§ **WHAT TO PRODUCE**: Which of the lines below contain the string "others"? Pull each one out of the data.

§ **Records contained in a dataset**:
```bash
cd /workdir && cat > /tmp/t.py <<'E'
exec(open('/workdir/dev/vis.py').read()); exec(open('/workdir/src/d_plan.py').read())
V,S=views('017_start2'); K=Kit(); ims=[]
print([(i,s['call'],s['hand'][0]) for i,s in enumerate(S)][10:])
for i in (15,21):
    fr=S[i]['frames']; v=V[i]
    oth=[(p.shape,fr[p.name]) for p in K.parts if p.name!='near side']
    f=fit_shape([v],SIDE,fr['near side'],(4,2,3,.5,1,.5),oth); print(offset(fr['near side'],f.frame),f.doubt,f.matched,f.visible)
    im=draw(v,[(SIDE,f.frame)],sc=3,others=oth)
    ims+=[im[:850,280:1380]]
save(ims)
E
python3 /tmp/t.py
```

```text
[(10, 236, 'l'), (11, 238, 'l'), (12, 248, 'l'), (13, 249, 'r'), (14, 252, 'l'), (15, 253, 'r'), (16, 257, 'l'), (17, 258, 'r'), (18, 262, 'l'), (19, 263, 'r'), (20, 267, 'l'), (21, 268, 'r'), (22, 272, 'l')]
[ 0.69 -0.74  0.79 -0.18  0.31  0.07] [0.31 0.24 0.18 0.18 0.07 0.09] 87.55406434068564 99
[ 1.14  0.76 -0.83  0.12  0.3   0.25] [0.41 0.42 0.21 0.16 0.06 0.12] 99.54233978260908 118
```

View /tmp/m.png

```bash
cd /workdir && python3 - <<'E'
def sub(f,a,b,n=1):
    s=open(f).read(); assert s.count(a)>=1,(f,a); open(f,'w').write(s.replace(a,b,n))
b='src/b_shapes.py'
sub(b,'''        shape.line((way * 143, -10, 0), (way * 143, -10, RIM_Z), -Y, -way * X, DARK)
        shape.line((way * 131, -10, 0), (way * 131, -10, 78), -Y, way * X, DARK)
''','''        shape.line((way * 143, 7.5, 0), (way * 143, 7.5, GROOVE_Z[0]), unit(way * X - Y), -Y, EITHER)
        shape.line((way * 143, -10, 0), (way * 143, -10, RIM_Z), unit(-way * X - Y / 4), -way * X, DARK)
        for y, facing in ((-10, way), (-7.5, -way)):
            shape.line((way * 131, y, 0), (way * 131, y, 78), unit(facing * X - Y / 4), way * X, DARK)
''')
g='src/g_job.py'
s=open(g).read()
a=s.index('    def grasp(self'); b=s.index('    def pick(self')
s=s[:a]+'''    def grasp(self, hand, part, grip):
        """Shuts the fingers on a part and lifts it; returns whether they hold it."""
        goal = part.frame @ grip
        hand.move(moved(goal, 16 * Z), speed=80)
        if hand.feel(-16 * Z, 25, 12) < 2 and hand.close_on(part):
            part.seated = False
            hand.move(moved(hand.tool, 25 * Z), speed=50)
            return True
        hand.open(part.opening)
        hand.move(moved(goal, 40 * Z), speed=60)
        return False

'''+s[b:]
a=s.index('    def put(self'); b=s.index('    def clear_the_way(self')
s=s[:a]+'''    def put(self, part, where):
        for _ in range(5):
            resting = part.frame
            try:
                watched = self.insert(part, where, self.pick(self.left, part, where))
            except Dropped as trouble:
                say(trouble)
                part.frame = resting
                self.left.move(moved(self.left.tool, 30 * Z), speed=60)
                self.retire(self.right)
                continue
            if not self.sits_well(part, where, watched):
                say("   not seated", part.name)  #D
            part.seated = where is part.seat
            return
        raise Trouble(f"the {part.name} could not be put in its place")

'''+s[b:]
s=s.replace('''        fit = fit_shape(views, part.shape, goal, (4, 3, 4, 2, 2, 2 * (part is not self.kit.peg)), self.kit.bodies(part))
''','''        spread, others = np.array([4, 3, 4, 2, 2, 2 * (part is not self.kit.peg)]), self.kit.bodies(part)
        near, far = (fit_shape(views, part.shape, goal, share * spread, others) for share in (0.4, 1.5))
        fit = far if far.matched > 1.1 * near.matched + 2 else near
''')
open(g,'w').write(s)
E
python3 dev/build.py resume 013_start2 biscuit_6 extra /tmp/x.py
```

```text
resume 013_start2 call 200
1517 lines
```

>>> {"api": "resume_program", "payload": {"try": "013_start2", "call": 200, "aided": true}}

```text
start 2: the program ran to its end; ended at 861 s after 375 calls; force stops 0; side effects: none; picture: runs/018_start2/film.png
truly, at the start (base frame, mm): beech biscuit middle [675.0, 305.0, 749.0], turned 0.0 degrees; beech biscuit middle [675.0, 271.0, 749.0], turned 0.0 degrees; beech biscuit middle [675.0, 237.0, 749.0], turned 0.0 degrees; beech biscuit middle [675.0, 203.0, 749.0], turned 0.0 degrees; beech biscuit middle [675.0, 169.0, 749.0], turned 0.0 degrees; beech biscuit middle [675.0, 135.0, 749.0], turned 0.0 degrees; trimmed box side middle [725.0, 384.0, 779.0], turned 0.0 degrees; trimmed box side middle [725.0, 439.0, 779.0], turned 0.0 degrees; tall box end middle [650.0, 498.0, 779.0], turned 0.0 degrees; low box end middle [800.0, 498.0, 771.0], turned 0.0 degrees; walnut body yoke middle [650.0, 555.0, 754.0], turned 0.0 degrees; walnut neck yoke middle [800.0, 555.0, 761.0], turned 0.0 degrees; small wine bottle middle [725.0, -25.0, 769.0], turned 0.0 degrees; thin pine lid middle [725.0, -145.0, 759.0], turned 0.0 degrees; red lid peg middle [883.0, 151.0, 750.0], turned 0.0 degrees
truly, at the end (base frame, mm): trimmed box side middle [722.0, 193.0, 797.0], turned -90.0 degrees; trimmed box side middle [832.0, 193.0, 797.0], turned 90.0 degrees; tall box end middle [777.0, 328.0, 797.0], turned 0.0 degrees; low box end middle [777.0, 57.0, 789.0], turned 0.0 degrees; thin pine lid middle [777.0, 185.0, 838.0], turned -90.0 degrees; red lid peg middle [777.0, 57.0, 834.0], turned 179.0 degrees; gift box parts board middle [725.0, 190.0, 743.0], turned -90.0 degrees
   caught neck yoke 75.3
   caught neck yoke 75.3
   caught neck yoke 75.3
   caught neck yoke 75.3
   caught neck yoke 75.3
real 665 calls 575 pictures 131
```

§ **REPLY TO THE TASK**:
    im=draw(v,[(SIDE,f.frame)],sc=3,others=oth)
''','''        spread, others = np.array([4, 3, 4, 2, 2, 2 * (part is not self.kit.peg)]), self.kit.bodies(part)
        near, far = (fit_shape(views, part.shape, goal, share * spread, others) for share in (0.4, 1.5))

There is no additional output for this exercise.